Most movies would have either ignored the age difference between Connery and Zeta-Jones or given it only a passing mention. One character might say, "Oh, ha, I'm too old for you," and the other might respond, "Nonsense!" Six Days and Seven Nights and innumerable other films contain a scene such as this. Instead, Entrapment weaves the age difference into the fabric of the movie. MacDougal is drawn to Baker in both a fatherly way and a sexual way, and he is clearly uncomfortable experiencing both emotions at the same time. He doesn't know what to do, so he keeps himself distant. Similarly, Zeta-Jones gives Gin Baker a strong Electra complex--although composed and collected with everyone else, Baker reacts to MacDougal girlishly and craves his approval. The result is that the romantic element is far more realistic than it had any right to be. We are supposed to be rooting for Baker and MacDougal to get together--and I must reluctantly admit that I did--but Entrapment at least acknowledges that there is something inherently twisted about their attraction for one another.
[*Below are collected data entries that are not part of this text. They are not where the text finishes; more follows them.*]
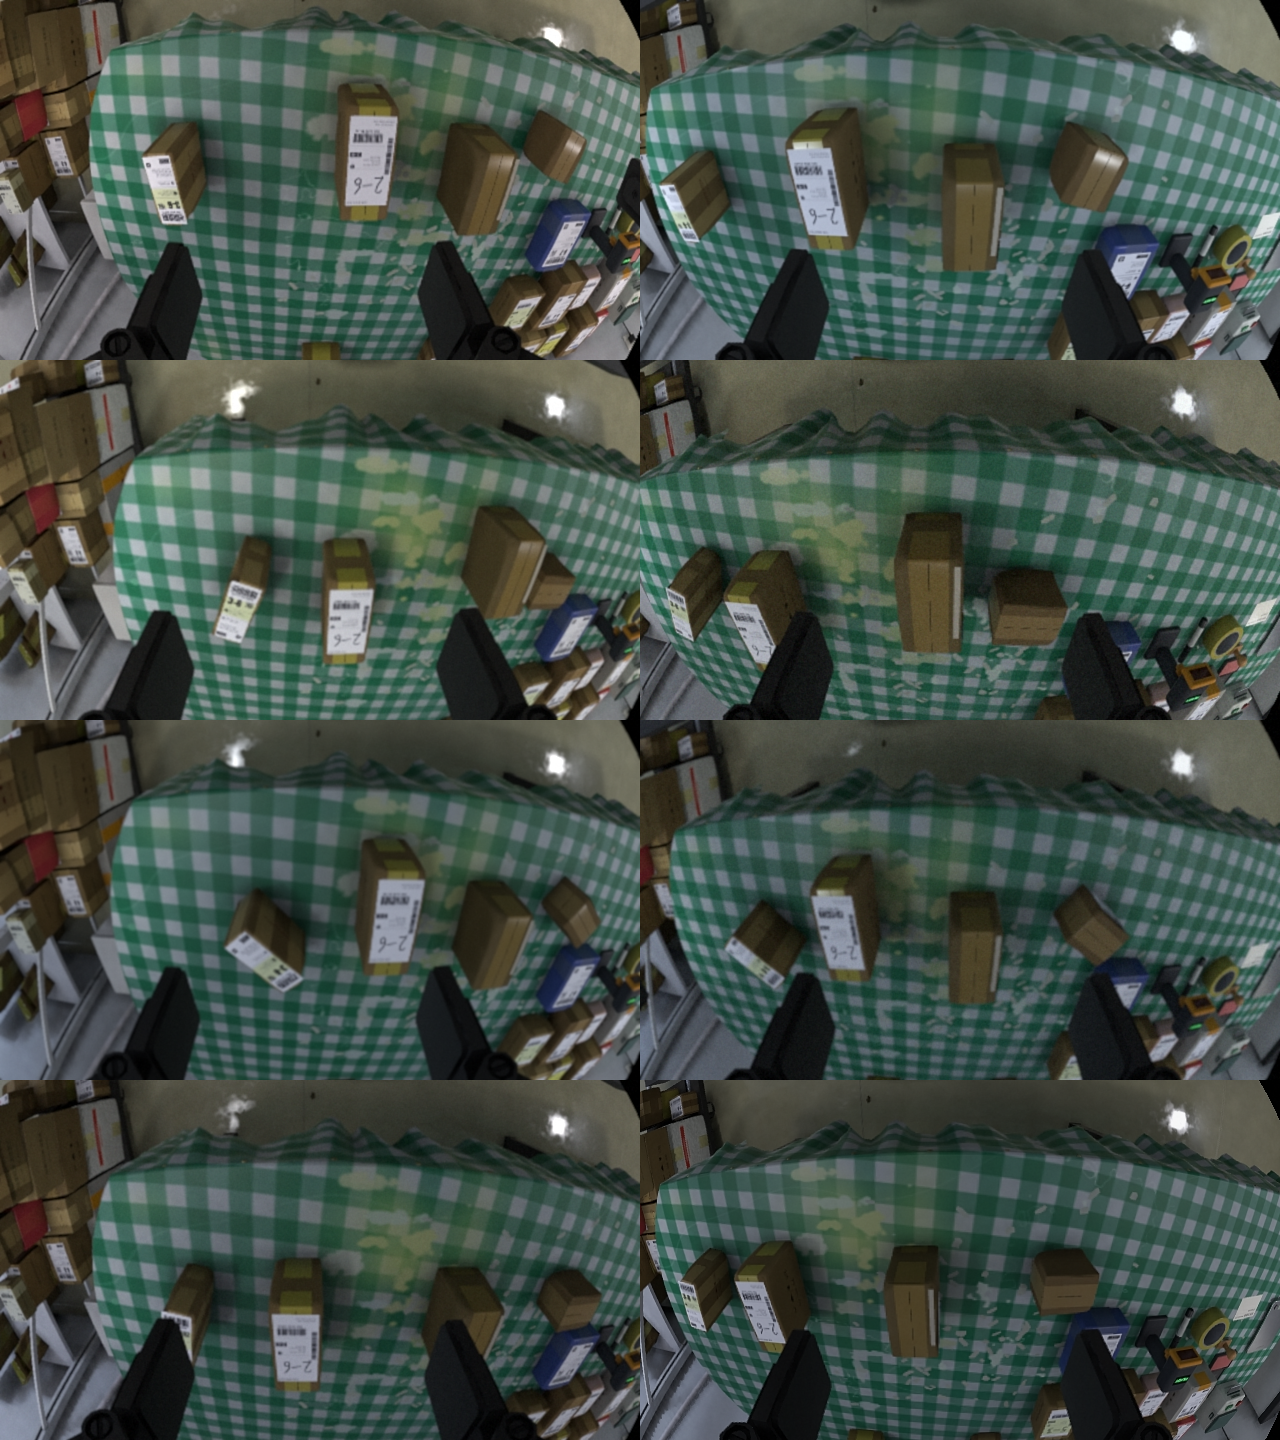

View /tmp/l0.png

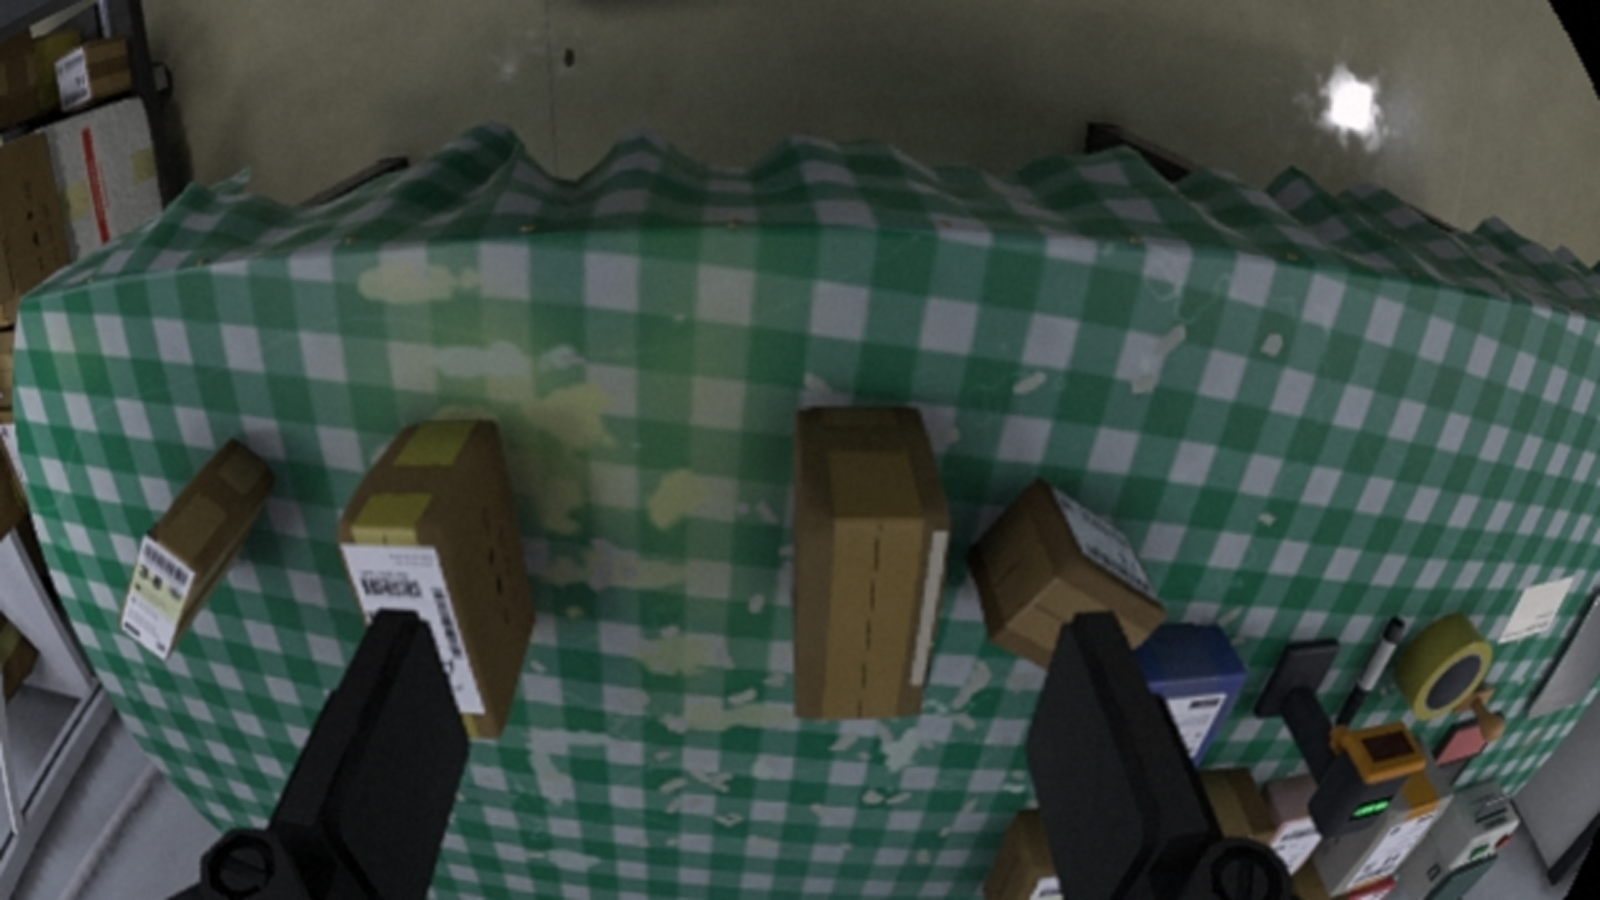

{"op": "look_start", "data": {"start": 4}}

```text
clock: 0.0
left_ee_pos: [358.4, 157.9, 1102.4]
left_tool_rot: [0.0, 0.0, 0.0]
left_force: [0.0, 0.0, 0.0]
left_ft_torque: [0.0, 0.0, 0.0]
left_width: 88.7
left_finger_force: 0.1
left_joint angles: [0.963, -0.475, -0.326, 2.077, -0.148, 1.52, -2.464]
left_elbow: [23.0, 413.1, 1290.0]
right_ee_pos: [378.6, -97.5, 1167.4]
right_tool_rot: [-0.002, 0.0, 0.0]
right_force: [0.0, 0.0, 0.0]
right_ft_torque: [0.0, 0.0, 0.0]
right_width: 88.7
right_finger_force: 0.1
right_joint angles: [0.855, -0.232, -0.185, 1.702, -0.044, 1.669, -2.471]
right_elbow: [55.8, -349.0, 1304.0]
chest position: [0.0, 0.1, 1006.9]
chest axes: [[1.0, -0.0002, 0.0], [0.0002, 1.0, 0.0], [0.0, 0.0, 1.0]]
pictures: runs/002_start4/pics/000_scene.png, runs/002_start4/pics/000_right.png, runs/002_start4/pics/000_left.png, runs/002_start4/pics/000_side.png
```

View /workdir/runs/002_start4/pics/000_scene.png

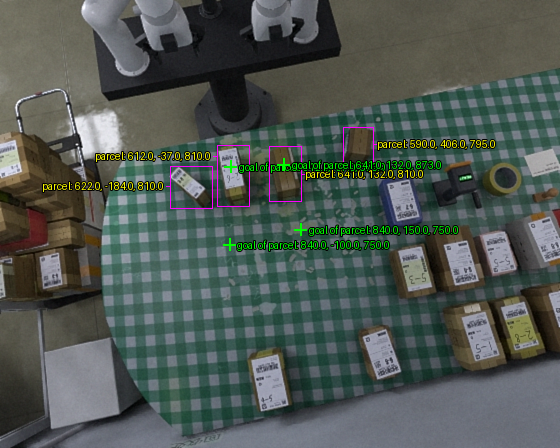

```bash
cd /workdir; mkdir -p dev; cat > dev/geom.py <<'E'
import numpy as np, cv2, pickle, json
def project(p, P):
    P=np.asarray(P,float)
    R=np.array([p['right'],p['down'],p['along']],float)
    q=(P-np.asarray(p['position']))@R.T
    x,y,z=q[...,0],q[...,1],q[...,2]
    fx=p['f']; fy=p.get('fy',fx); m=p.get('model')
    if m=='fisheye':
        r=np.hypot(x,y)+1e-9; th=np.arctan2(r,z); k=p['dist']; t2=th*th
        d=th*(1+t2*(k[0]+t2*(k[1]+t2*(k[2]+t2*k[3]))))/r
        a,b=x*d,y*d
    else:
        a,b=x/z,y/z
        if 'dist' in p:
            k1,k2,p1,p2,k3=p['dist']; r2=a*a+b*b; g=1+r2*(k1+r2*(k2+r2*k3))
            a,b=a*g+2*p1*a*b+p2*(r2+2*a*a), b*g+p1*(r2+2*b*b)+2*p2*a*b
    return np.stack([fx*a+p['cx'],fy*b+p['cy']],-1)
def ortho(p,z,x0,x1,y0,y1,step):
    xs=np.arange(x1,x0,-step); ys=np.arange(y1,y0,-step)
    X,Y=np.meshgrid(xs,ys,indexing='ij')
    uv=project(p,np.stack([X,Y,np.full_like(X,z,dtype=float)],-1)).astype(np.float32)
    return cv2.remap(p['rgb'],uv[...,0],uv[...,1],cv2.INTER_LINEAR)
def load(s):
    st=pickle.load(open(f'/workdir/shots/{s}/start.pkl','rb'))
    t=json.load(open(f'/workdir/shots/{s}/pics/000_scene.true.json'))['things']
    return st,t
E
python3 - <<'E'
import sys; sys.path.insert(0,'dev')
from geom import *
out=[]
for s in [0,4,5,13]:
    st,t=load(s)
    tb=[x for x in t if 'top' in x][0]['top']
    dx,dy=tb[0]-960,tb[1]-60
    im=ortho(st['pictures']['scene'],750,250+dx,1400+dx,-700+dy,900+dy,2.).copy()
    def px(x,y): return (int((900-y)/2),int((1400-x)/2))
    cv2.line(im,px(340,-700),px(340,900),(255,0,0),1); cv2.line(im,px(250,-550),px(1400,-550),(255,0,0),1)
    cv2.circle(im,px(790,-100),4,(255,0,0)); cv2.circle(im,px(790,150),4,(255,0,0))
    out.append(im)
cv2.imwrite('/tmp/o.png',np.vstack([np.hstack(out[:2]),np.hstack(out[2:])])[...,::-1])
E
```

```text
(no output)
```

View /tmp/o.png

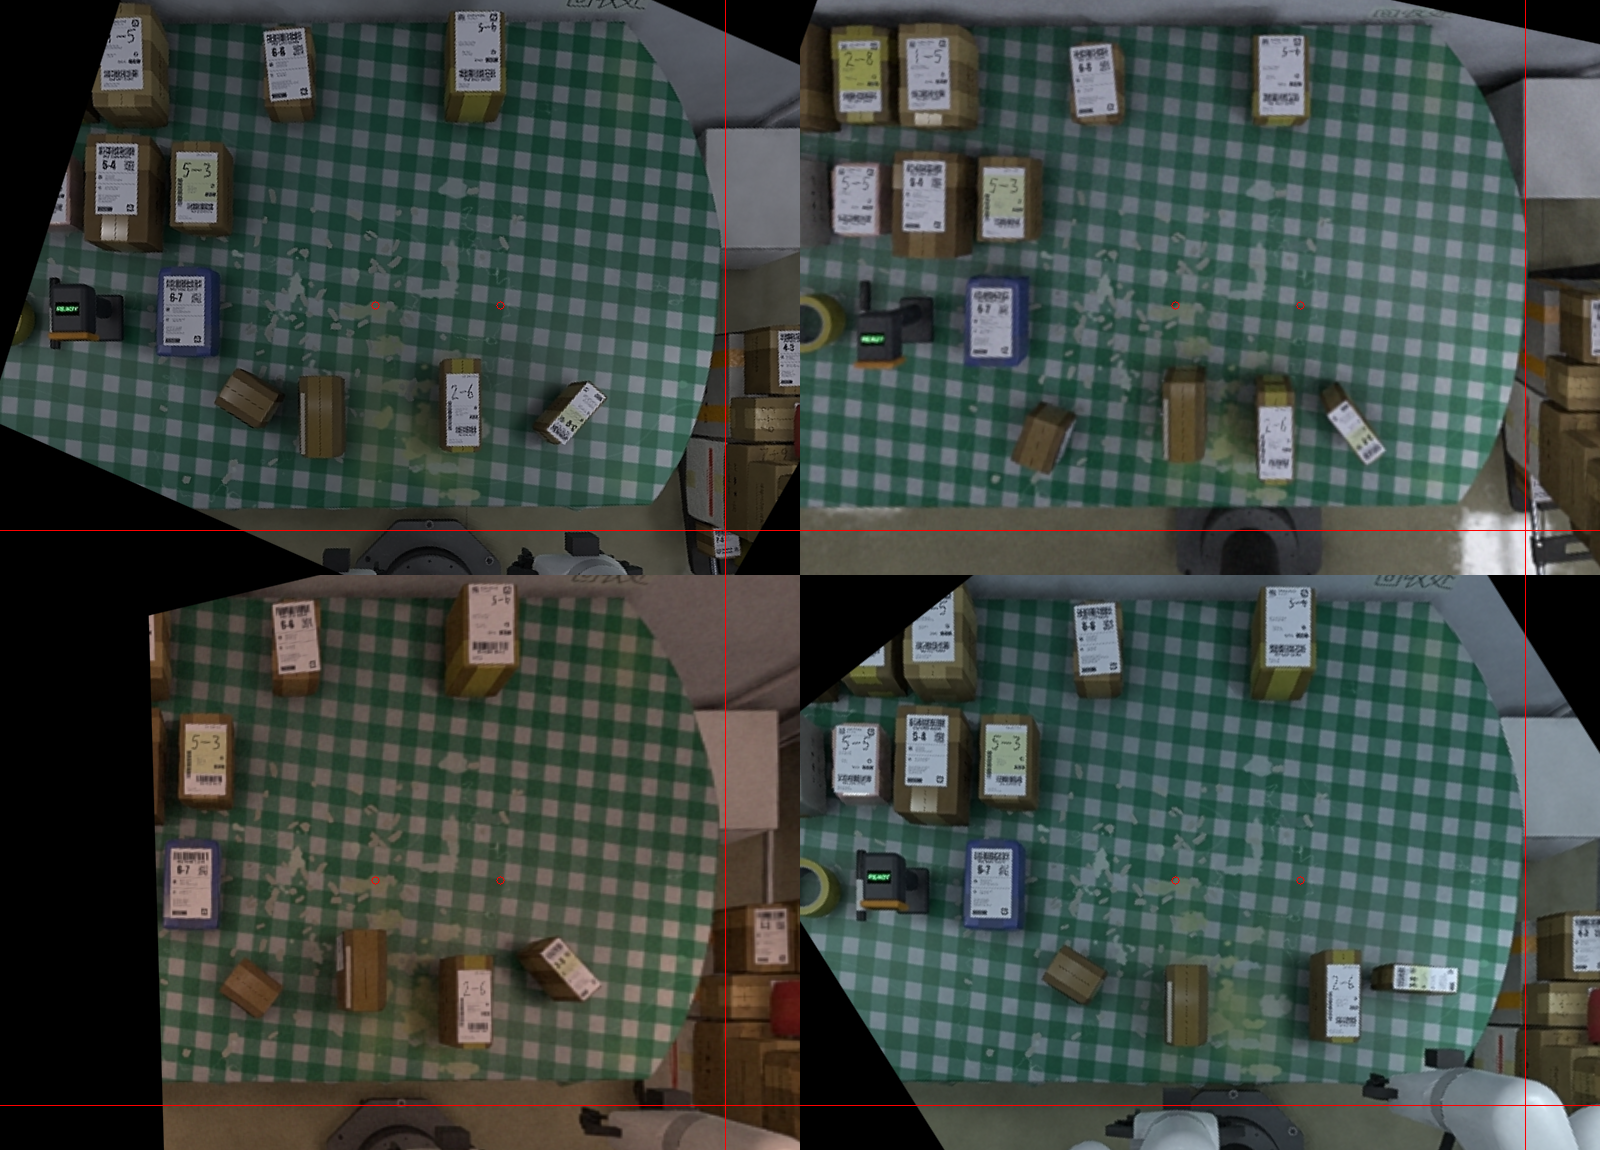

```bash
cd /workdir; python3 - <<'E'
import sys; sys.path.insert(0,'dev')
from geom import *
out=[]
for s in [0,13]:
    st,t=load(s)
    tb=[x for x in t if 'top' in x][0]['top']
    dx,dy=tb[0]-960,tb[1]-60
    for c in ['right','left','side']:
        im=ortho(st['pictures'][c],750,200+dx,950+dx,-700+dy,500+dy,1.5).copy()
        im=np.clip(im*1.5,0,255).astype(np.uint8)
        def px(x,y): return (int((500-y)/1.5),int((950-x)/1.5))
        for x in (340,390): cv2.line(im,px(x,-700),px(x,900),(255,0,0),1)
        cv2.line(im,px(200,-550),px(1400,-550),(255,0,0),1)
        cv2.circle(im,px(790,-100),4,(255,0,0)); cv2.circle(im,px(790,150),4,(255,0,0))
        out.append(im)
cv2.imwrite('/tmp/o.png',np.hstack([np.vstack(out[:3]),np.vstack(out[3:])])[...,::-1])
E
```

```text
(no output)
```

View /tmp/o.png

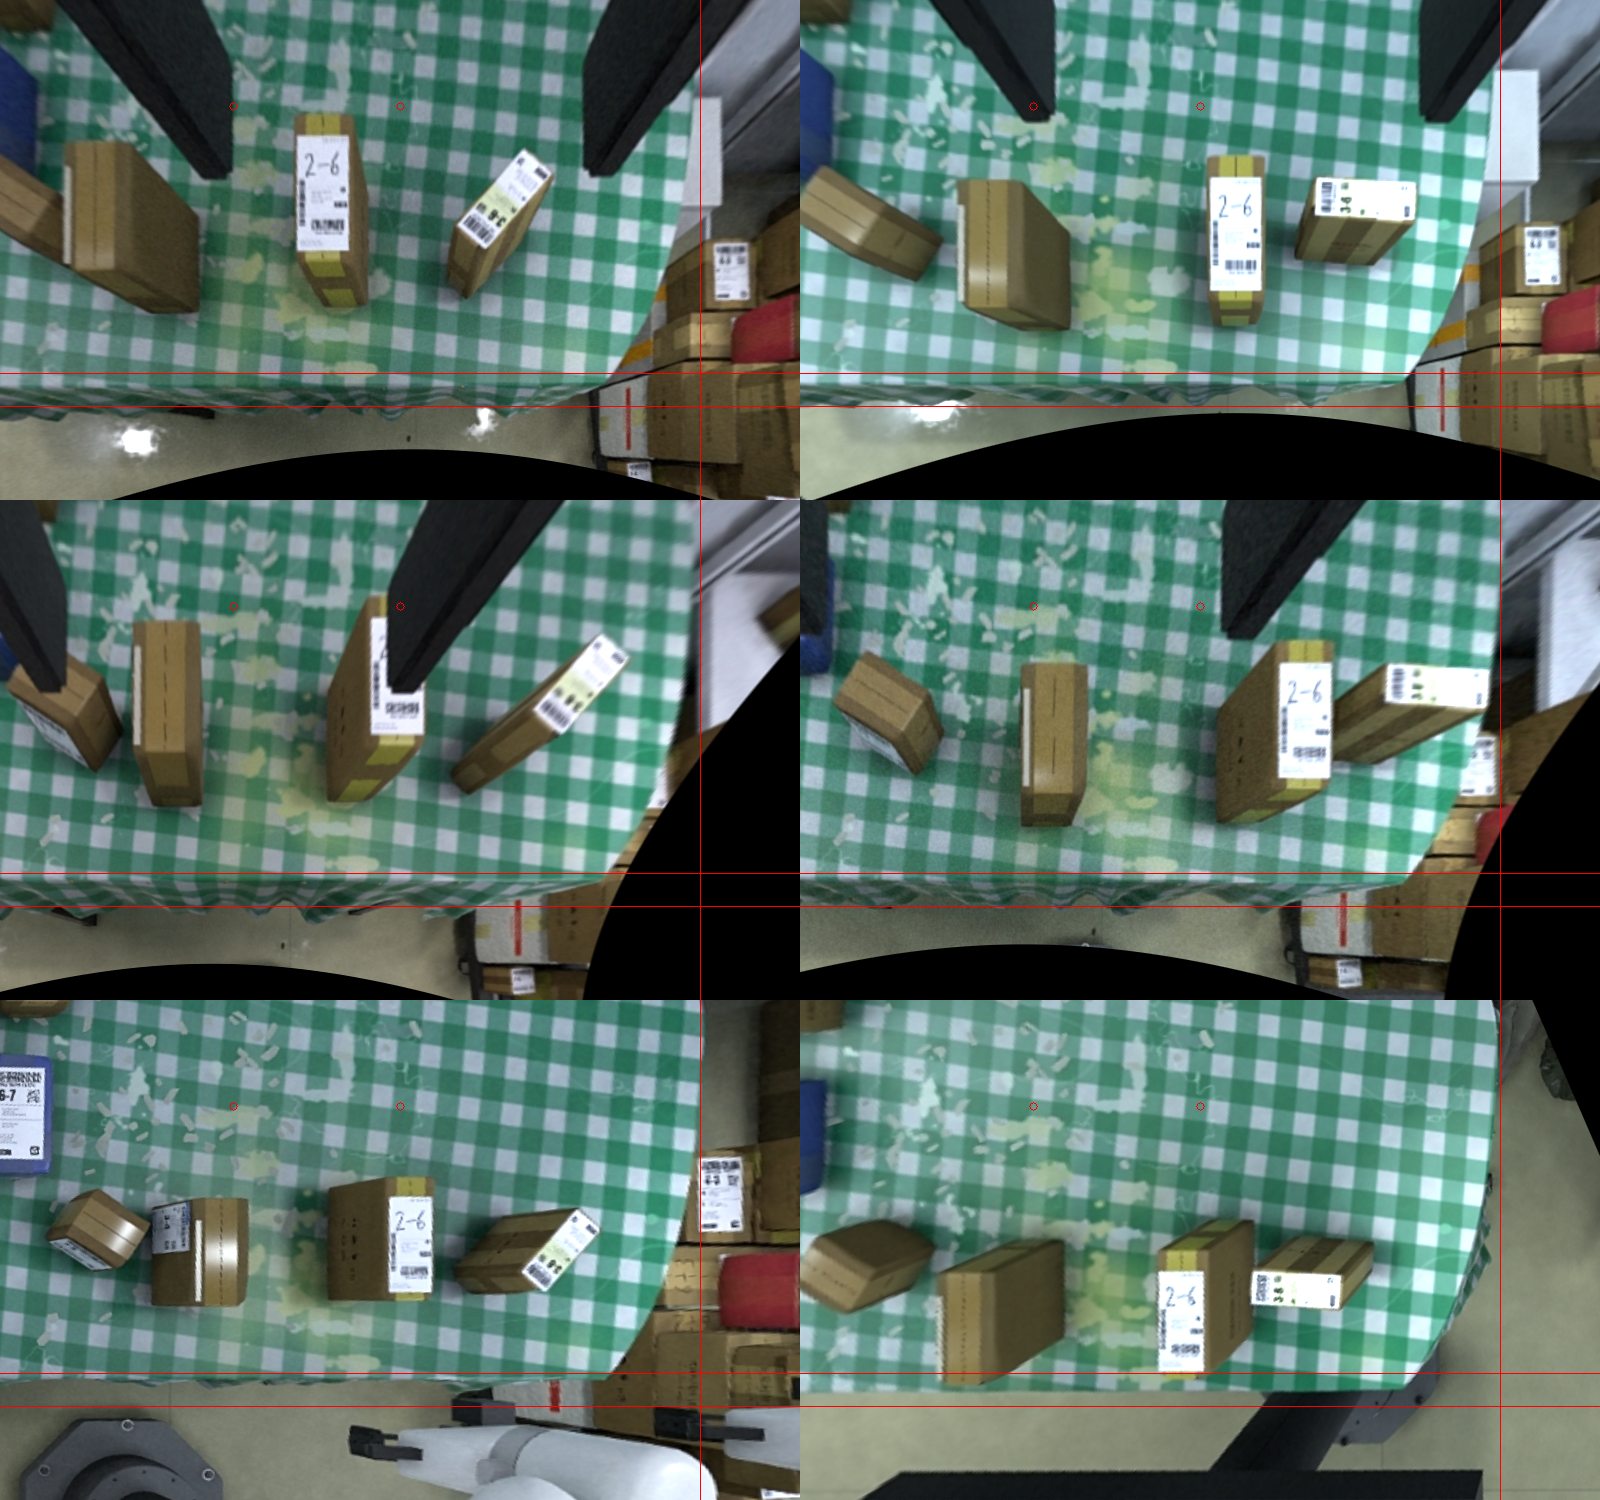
I try not to let an actor's physical appearance enter into my analysis of a movie, but sometimes her appeal is so irresistible that it can affect one's perception of the film as a whole--Michelle Pfeiffer in Batman Returns is the quintessential example. Zeta-Jones is simply stunning, and director Jon Ameil takes full advantage, showing us extended footage of Zeta-Jones in a leotard doing contortions around laser beams on not one, but two, occasions. Later, in a subway station, Ameil indulges in several slow, loving pans across Zeta-Jones' face. Frankly, I would have been perfectly happy watching two hours of just that.